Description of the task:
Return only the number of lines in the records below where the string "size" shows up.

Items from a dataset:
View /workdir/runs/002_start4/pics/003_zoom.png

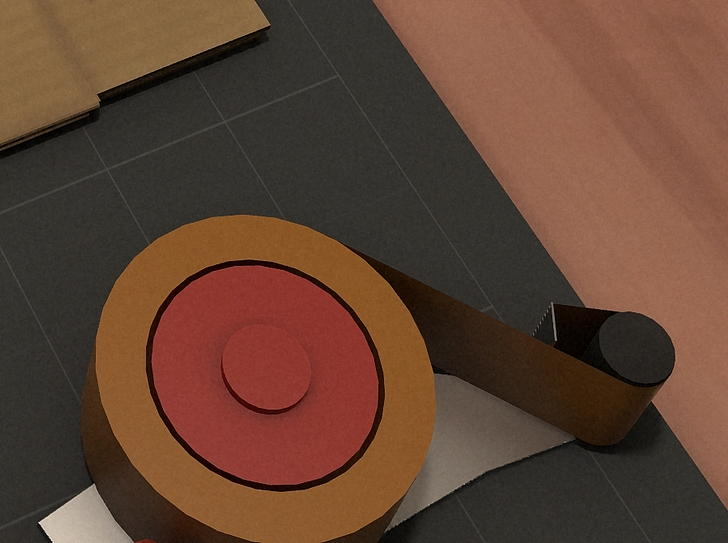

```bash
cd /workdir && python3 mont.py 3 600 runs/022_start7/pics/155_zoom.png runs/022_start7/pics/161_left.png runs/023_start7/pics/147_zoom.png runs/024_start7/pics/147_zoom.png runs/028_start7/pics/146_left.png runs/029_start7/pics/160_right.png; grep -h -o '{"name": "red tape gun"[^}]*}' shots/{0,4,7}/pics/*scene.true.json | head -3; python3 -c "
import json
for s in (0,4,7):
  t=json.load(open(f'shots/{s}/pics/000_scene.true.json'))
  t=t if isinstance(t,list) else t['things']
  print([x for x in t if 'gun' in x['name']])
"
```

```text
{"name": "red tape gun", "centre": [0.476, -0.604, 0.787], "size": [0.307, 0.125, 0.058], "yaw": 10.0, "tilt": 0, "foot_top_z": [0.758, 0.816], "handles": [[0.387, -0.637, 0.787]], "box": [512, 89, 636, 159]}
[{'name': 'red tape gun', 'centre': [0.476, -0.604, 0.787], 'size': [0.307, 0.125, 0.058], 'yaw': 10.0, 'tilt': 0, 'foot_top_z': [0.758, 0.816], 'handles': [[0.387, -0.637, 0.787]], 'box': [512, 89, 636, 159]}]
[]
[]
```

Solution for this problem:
2